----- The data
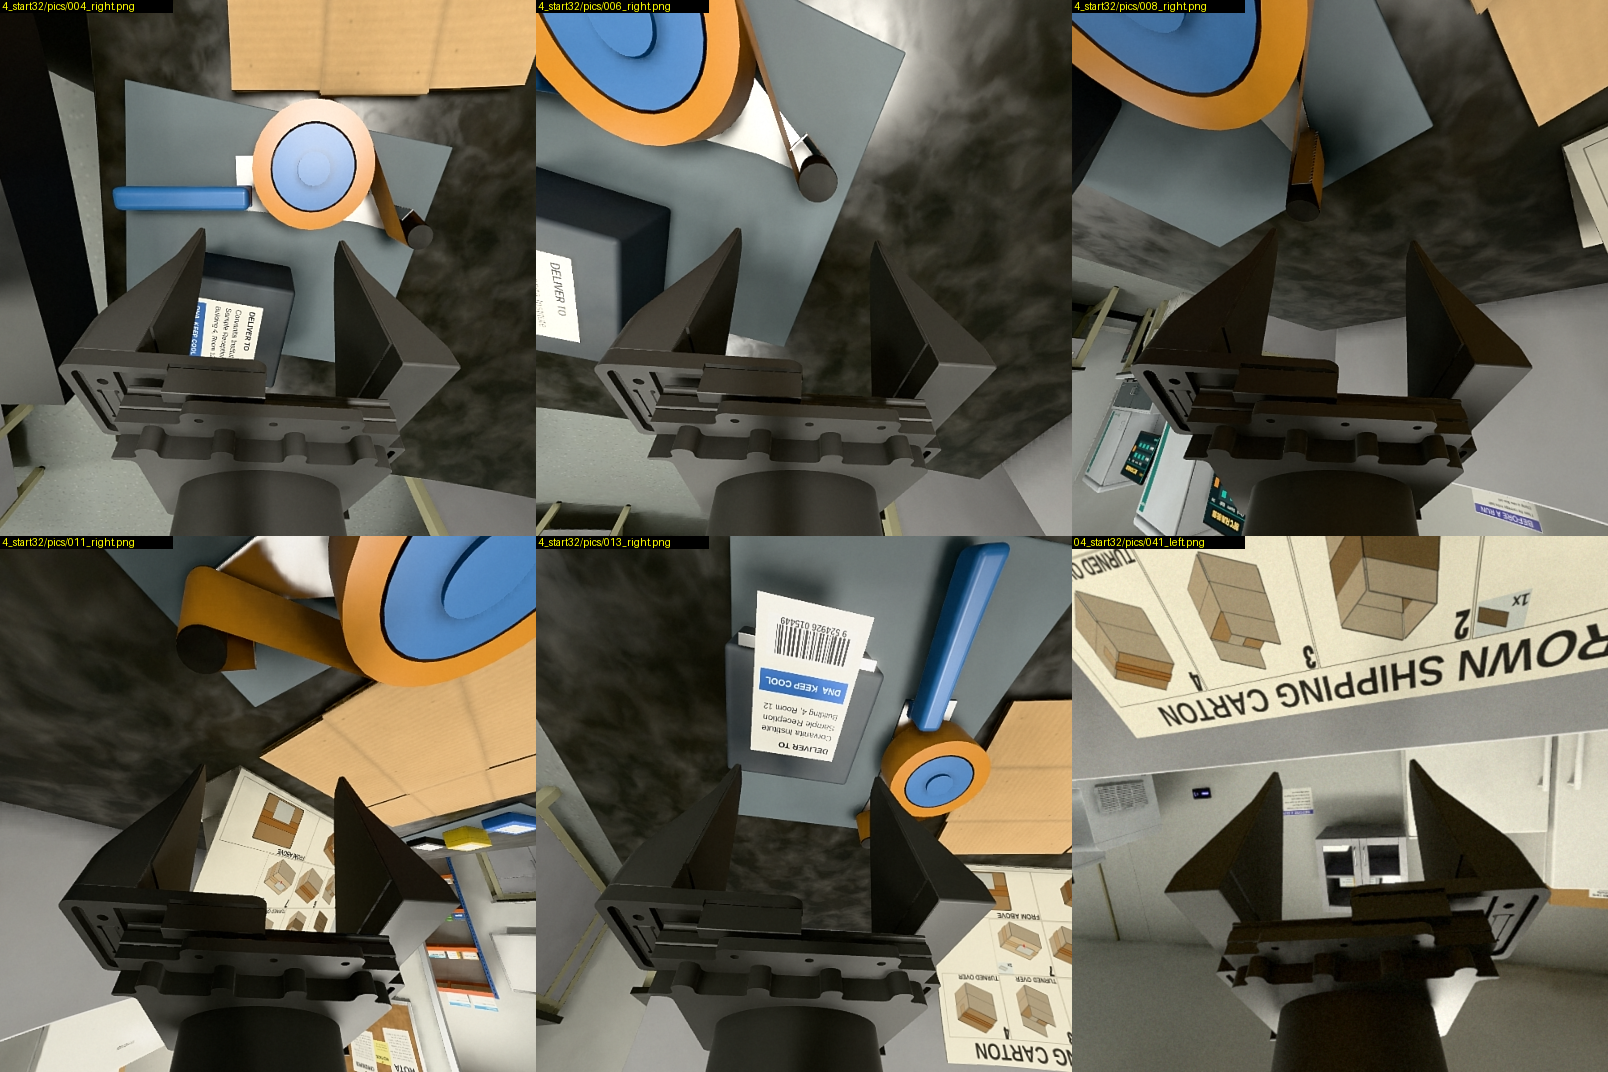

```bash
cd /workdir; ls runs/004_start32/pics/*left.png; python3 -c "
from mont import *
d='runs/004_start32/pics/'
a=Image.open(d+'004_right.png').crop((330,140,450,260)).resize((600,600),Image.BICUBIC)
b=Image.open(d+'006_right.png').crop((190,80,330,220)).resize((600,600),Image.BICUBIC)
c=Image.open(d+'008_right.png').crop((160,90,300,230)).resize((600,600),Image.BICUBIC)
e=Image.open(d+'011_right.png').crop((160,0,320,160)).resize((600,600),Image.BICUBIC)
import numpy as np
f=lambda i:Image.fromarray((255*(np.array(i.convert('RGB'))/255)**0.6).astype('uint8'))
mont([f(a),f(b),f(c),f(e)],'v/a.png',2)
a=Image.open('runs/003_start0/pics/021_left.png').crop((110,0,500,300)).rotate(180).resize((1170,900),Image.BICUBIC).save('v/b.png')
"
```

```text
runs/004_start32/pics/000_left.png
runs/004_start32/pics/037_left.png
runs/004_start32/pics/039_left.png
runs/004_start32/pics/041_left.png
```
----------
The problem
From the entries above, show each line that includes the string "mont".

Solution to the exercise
from mont import *
mont([f(a),f(b),f(c),f(e)],'v/a.png',2)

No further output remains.